Mr. James Arbuthnot (North-East Hampshire)

The Minister talks about targeting, but does he accept that the combination of the minimum income guarantee and pension credit will increase the number of people on means-testing and reduce the number who are encouraged to save over the years? Does he accept that the right hon. Member for Birkenhead (Mr. Field) knows a great deal about the matter and has made that point?

Malcolm Wicks

As I am trying to argue, pension credit is not the old weekly means test. The problem with the system that we inherited from the Conservative Government was that it penalised savings. People with a small occupational pension and savings in the Post Office had money knocked off, pound for pound, from their minimum income guarantee on income support. That was wrong. We want to encourage savings, and pension credit will do so.

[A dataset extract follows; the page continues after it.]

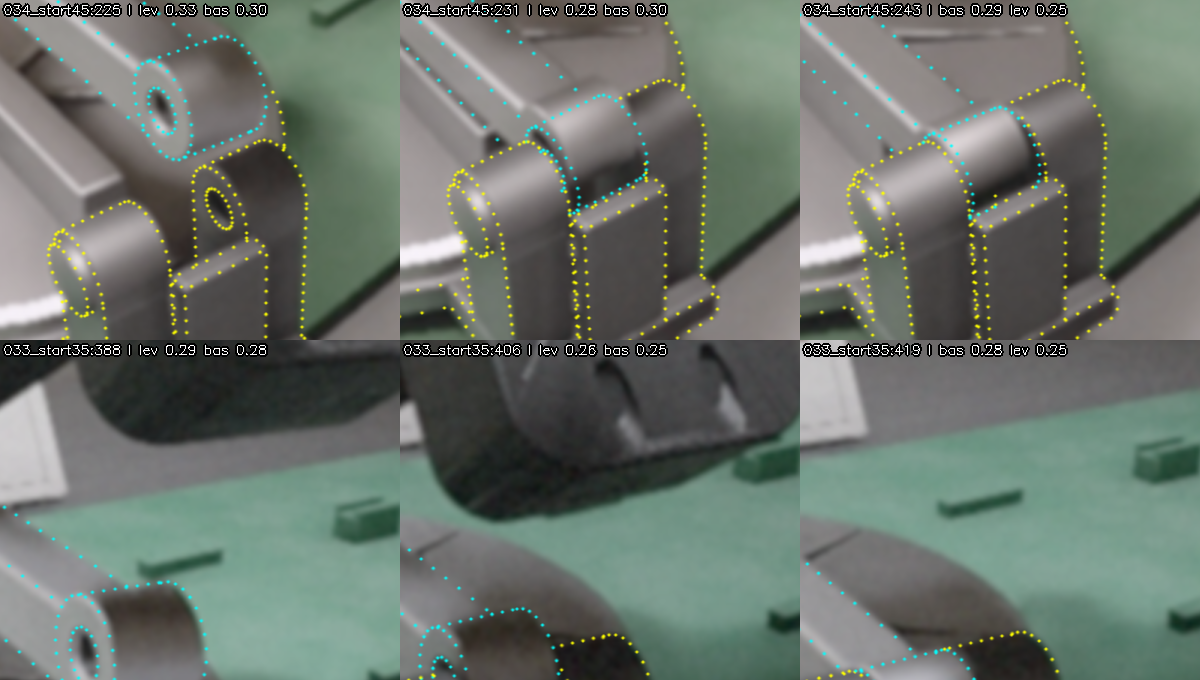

Mr. Peter Lilley (Hitchin and Harpenden)

I congratulate the Minister on his well-deserved promotion to his new role. Does he agree that the mind-boggling complexity of pension credit makes it difficult to publicise and undermines the savings culture? If he disagrees with me, could he explain, in the brief time that Mr. Speaker will allow, how to calculate the entitlement to pension credit for someone on low earnings?

Malcolm Wicks

We are already receiving a number of good reports from pensioners whom the Pension Service has written to and who have understood the leaflet and are applying for pension credit. The idea of being able to apply for it over the phone, when not the pensioner herself, but one of our staff expert in the matter calculates the entitlement, is a major advance. I thank the right hon. Gentleman for his congratulations and ask him to concede that the new system is an advance on the position under a previous Secretary of State.